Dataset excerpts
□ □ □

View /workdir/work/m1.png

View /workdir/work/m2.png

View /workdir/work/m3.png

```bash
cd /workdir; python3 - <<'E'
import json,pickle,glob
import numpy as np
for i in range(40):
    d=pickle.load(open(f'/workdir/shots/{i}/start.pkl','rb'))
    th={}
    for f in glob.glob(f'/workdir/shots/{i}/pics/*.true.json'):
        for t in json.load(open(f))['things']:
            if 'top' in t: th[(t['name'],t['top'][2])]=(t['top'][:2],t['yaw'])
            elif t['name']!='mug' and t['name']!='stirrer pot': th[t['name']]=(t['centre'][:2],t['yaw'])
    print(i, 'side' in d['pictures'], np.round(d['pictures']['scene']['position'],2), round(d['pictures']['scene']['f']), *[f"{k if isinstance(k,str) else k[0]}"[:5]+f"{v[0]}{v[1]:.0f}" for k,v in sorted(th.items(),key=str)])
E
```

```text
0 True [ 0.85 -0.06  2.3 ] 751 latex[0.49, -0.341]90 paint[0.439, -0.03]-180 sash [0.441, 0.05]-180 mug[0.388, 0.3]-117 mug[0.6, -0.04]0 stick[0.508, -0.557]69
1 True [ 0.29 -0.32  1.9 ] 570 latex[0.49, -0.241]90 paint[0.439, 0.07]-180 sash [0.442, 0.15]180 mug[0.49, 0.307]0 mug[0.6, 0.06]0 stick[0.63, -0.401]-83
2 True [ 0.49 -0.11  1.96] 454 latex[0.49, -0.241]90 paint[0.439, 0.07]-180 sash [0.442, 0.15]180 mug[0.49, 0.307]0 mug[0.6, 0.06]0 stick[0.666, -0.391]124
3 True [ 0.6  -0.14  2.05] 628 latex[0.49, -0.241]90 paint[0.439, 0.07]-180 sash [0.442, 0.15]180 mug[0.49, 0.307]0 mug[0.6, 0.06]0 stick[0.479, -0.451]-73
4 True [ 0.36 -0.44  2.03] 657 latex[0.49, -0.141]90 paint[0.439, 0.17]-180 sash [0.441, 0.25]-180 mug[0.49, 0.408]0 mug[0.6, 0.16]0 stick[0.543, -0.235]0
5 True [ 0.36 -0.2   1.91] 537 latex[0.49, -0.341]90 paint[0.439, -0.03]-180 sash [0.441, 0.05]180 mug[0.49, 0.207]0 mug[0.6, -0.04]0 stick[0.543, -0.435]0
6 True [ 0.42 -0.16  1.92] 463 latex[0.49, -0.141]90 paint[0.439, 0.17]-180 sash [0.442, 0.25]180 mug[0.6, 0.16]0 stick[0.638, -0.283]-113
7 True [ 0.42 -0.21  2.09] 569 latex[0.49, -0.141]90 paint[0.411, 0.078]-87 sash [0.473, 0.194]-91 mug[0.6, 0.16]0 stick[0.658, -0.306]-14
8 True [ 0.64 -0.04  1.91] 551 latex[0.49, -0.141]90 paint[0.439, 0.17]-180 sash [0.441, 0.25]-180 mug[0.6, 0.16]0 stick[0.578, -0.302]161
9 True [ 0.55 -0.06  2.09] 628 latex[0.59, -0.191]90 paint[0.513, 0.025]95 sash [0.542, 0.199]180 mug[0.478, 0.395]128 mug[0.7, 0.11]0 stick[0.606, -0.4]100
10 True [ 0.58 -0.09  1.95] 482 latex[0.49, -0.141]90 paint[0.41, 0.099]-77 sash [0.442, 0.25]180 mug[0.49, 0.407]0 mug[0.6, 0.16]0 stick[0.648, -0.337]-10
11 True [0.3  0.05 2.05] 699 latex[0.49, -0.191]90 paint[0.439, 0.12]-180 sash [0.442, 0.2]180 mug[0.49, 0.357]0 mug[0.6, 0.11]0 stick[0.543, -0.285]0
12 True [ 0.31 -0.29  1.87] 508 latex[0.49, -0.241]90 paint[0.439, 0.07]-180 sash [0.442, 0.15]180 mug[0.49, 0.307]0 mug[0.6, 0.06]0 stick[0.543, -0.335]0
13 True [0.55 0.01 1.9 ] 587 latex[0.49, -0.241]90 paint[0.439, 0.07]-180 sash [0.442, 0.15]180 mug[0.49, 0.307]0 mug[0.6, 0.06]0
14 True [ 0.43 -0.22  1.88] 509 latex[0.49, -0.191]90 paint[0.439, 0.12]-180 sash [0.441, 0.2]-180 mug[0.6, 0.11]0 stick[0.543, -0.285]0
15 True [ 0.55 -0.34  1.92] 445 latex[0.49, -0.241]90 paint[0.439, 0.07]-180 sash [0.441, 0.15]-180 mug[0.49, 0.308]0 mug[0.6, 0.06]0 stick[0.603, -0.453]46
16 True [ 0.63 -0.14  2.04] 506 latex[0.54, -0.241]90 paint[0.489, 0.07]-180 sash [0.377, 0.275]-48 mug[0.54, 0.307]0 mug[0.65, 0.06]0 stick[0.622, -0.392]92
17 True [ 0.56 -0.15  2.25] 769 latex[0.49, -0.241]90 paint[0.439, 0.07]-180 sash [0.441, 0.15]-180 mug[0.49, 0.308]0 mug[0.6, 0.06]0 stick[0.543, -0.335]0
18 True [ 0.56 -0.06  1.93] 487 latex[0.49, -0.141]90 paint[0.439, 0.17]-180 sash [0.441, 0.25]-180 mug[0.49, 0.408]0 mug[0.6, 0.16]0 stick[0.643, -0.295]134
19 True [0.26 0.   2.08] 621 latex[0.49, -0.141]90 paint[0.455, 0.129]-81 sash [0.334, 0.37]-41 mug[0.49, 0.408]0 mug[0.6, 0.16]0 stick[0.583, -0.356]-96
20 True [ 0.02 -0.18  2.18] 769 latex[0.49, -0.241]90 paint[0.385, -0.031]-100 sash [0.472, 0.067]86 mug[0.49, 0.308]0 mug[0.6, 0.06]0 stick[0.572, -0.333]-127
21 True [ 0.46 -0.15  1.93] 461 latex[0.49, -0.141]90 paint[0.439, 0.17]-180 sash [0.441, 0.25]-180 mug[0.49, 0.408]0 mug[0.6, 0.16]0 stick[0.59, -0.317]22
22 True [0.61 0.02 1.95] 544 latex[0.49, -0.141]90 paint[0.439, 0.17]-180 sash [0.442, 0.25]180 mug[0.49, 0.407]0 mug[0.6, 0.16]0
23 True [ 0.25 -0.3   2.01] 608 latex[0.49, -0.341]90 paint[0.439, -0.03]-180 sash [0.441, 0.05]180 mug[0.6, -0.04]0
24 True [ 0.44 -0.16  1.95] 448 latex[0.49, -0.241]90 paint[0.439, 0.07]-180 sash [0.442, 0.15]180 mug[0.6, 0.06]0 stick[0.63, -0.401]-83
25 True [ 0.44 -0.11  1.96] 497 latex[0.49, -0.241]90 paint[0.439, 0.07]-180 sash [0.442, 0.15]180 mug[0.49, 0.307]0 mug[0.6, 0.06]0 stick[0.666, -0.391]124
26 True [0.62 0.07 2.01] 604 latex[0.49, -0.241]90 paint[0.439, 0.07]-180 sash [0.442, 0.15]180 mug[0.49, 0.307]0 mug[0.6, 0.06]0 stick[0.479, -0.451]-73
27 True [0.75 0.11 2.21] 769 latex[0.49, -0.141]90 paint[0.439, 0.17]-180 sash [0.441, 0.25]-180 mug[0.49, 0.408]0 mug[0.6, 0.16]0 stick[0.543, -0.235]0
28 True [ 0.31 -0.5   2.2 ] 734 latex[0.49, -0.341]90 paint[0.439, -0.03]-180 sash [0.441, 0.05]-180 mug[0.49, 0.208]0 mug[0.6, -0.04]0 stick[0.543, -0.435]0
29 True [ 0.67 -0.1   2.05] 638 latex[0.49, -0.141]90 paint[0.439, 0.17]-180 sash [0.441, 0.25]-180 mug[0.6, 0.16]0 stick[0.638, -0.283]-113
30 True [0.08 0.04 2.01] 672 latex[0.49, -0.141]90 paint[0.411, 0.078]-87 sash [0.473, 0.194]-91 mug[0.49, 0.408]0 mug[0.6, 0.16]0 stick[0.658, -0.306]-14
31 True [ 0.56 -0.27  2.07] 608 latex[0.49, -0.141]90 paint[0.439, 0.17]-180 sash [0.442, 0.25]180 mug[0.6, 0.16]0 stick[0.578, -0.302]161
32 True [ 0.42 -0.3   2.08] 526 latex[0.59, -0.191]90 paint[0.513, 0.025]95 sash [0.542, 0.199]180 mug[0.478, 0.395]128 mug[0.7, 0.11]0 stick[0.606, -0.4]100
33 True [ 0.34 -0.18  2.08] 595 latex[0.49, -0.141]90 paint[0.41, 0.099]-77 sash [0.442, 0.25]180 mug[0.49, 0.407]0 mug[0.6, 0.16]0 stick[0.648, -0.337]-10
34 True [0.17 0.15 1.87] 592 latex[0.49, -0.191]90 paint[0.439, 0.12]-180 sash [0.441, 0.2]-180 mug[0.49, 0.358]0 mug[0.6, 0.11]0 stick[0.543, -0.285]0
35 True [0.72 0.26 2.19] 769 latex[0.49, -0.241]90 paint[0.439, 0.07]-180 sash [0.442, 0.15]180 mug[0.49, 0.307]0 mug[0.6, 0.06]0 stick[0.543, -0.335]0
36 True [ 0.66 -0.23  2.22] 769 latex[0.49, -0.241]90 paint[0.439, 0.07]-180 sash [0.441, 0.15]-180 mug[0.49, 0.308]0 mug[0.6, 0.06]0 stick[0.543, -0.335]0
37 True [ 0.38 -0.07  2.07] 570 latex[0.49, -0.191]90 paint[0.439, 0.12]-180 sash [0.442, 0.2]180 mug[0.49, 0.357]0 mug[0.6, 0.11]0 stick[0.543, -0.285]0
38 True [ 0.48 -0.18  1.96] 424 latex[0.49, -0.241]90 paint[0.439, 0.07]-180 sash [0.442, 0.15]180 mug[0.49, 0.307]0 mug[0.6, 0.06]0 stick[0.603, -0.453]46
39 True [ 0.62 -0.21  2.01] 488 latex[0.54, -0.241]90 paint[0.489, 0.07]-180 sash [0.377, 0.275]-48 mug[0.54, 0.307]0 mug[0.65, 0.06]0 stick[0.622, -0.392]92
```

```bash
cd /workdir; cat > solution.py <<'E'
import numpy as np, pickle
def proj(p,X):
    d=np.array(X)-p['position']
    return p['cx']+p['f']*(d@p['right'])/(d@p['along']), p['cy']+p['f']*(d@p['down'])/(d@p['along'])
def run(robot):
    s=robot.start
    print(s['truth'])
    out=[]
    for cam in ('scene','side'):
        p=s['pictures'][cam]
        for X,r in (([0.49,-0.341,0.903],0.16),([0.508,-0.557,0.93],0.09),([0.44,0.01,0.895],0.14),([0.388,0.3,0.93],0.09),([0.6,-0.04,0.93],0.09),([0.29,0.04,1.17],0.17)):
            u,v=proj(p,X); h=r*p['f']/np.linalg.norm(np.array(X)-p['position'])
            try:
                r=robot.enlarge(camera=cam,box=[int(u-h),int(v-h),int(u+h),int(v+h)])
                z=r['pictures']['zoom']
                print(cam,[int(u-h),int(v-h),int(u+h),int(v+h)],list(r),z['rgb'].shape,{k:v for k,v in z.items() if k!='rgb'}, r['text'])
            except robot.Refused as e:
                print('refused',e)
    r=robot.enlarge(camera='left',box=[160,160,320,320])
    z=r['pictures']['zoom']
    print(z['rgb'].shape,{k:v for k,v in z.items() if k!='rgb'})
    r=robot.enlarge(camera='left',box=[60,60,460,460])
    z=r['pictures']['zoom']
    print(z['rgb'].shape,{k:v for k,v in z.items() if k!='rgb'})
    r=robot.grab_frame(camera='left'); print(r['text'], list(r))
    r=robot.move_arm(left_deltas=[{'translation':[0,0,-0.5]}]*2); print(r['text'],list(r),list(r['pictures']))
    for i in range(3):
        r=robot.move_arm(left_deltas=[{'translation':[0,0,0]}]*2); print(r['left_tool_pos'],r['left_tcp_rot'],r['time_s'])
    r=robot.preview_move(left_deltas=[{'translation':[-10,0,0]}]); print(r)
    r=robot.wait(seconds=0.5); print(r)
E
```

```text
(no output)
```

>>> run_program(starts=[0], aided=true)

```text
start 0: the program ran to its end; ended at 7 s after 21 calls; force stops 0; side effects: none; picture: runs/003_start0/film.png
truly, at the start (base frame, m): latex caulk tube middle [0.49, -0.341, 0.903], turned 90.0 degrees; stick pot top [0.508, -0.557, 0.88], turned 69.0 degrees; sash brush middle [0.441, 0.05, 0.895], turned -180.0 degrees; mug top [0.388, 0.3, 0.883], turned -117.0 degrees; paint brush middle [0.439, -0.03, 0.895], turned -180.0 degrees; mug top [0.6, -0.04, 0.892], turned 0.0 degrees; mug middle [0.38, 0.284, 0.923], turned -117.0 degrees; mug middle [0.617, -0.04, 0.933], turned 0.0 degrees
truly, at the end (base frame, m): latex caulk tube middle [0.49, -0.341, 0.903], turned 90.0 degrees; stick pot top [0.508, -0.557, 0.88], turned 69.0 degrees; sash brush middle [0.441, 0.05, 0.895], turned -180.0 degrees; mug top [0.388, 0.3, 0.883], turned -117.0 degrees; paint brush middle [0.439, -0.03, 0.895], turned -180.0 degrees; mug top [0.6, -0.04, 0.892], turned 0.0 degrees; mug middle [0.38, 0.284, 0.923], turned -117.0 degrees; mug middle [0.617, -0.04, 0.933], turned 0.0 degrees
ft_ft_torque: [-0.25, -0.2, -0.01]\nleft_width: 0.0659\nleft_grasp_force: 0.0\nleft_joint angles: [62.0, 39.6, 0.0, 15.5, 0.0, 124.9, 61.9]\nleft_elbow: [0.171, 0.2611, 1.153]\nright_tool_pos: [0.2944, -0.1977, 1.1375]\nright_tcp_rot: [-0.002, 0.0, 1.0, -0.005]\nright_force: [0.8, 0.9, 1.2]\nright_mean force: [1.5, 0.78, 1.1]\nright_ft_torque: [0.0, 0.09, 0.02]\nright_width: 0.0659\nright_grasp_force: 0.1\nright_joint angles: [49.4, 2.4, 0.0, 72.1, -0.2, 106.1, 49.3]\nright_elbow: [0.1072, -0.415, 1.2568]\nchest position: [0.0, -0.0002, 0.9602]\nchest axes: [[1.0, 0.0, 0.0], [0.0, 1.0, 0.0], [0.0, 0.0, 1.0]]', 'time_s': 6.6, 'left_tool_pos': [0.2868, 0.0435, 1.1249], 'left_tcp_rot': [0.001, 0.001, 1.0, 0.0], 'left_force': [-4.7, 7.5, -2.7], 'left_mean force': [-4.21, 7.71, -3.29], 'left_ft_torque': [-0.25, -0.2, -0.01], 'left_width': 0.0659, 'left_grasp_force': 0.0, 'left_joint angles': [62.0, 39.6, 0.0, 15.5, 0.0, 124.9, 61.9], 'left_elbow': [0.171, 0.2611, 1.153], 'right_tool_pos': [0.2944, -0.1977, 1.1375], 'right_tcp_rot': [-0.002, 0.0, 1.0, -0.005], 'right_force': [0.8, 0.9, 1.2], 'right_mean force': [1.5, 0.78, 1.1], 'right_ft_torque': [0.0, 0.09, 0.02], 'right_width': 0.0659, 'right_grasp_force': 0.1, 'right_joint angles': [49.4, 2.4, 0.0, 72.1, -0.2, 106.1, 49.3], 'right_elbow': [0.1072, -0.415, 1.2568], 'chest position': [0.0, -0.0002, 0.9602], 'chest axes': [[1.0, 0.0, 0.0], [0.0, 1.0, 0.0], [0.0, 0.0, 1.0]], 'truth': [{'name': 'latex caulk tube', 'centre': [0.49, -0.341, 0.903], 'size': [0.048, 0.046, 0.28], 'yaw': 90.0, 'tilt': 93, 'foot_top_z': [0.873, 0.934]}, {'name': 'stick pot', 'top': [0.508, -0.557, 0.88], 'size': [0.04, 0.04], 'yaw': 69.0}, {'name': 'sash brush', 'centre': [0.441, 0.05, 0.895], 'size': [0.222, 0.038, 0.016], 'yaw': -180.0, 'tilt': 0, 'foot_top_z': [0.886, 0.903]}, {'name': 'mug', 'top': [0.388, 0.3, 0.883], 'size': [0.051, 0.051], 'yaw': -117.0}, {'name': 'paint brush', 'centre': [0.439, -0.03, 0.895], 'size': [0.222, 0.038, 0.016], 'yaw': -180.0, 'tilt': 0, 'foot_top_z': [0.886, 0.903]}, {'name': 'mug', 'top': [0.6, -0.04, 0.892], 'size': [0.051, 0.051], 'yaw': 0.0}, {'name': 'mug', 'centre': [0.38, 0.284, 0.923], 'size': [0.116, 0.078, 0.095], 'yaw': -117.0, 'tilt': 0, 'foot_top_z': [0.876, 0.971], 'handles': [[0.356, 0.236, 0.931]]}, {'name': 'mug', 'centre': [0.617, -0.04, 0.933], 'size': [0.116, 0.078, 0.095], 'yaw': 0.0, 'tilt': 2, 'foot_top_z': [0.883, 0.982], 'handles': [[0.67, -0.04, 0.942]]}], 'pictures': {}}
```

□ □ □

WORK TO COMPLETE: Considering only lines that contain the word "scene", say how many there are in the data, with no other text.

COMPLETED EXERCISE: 2